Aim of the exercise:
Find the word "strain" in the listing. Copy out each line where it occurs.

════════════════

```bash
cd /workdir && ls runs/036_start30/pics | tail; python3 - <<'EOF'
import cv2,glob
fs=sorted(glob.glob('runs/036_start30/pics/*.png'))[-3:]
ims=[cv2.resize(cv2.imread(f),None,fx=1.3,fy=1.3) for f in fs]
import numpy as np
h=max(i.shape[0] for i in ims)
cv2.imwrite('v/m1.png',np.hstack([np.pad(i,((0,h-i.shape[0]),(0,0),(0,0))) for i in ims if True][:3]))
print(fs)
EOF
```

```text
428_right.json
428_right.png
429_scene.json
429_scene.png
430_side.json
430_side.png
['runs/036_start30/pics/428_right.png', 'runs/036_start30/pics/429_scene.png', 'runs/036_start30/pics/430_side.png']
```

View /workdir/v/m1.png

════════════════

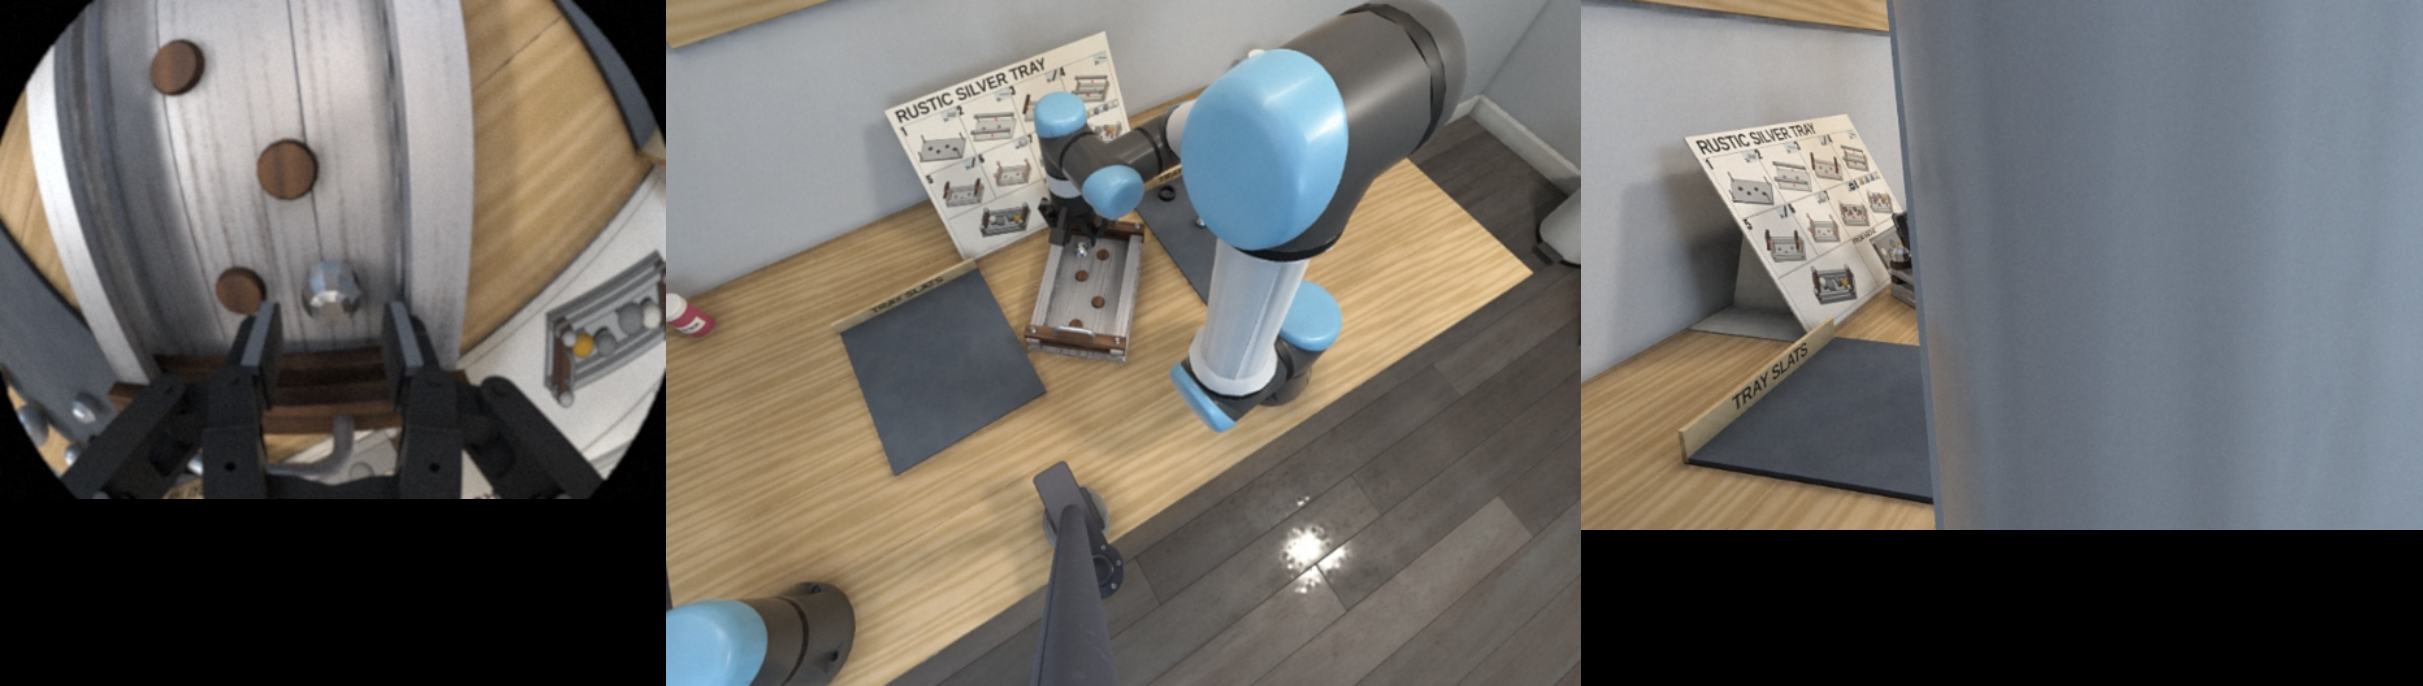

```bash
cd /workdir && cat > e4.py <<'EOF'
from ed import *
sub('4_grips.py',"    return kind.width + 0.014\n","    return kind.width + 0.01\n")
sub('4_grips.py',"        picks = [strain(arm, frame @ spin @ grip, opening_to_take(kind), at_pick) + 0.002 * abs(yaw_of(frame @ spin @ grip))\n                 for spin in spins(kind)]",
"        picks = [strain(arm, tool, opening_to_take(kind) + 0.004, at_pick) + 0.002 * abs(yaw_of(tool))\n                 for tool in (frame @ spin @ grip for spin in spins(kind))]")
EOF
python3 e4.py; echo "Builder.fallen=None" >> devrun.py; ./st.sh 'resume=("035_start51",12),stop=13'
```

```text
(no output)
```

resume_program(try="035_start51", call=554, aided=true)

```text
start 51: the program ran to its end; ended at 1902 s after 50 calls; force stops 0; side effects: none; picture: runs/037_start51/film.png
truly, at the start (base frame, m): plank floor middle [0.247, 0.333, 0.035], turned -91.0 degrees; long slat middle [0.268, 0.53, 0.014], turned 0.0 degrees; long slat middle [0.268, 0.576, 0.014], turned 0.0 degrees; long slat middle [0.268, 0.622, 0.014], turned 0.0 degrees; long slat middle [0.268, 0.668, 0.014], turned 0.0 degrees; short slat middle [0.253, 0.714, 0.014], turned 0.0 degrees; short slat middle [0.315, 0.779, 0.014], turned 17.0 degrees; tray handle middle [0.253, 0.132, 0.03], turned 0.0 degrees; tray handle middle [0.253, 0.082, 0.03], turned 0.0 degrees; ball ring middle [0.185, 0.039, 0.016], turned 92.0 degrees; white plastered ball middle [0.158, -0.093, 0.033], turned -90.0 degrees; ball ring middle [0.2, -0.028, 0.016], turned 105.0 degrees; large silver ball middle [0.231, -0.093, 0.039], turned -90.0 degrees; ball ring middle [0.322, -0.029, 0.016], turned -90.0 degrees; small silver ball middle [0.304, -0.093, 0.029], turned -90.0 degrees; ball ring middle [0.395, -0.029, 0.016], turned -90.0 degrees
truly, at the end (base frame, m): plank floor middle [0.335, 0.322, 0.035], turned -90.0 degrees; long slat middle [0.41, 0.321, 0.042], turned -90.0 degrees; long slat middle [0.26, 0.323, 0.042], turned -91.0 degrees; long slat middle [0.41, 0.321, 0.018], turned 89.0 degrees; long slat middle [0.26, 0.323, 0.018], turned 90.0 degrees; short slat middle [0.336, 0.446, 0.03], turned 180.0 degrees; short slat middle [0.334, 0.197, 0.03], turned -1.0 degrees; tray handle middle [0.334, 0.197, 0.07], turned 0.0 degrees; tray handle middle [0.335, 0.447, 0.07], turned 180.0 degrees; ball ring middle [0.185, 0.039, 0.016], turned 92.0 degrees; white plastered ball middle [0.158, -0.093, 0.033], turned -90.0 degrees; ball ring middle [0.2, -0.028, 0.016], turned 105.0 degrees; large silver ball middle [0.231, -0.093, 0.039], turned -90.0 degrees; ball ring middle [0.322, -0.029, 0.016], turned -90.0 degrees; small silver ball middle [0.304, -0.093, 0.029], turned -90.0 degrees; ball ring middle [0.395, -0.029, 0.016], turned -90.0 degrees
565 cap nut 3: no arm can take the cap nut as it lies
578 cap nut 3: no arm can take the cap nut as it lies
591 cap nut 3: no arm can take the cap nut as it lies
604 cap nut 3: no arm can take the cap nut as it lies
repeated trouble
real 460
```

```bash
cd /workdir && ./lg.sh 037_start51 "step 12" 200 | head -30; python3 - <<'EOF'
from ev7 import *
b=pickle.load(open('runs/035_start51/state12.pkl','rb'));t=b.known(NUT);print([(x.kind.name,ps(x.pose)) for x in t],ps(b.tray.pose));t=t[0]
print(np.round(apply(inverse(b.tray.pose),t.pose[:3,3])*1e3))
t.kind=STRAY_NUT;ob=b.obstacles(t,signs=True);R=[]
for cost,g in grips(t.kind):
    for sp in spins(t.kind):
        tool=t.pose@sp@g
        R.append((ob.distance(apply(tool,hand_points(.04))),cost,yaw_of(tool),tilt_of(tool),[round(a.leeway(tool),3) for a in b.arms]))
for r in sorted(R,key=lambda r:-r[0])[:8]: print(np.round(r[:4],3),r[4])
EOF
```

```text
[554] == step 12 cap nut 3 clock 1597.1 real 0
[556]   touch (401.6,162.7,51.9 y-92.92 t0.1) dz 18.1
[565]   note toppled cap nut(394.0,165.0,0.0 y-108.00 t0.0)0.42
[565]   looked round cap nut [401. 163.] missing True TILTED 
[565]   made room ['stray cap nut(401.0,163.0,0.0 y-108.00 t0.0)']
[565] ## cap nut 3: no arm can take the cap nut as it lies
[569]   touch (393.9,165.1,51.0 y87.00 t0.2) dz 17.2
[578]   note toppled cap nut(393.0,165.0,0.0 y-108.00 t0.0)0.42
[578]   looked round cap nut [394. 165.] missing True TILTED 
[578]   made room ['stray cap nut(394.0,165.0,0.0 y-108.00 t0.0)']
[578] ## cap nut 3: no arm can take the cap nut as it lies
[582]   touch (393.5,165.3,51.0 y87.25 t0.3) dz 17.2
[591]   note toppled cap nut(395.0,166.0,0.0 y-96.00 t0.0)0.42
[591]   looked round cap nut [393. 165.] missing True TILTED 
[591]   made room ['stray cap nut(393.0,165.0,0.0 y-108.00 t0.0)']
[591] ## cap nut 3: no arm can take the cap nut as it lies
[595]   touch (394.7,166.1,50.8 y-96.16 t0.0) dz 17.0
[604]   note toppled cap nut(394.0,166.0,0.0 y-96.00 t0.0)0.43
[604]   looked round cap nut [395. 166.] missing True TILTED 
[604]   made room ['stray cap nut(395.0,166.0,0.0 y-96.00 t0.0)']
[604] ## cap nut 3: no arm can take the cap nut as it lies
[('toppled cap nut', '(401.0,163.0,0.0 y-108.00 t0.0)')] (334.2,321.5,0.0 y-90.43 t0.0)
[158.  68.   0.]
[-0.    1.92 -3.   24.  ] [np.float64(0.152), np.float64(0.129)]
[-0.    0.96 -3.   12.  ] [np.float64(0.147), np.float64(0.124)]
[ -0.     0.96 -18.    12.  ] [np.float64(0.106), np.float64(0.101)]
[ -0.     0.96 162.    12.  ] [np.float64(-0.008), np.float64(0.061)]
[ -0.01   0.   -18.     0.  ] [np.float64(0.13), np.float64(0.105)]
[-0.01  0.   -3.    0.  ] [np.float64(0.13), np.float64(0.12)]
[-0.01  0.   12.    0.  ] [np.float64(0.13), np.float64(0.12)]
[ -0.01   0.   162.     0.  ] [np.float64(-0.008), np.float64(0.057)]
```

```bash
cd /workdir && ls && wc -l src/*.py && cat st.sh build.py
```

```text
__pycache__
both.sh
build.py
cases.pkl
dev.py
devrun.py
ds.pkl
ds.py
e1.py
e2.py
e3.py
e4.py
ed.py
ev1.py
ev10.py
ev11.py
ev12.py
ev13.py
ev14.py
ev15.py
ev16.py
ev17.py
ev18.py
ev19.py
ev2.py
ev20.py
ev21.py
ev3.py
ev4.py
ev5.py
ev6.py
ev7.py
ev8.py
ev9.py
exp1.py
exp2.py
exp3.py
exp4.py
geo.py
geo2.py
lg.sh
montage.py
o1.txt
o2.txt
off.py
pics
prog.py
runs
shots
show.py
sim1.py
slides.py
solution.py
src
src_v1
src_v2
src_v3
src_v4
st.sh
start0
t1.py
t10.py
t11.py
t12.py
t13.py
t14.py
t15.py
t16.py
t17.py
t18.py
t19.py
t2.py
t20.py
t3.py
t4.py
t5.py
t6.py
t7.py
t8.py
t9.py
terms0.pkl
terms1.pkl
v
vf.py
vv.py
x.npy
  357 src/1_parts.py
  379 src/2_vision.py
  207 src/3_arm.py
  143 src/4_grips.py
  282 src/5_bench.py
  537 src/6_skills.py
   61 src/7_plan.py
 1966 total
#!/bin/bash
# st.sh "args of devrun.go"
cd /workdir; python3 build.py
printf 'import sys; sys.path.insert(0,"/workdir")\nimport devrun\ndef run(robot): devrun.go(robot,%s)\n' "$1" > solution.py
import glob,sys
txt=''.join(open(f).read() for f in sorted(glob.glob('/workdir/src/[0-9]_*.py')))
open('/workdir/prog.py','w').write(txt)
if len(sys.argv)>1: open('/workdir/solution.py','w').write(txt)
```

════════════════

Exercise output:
sub('4_grips.py',"        picks = [strain(arm, frame @ spin @ grip, opening_to_take(kind), at_pick) + 0.002 * abs(yaw_of(frame @ spin @ grip))\n                 for spin in spins(kind)]",
"        picks = [strain(arm, tool, opening_to_take(kind) + 0.004, at_pick) + 0.002 * abs(yaw_of(tool))\n                 for tool in (frame @ spin @ grip for spin in spins(kind))]")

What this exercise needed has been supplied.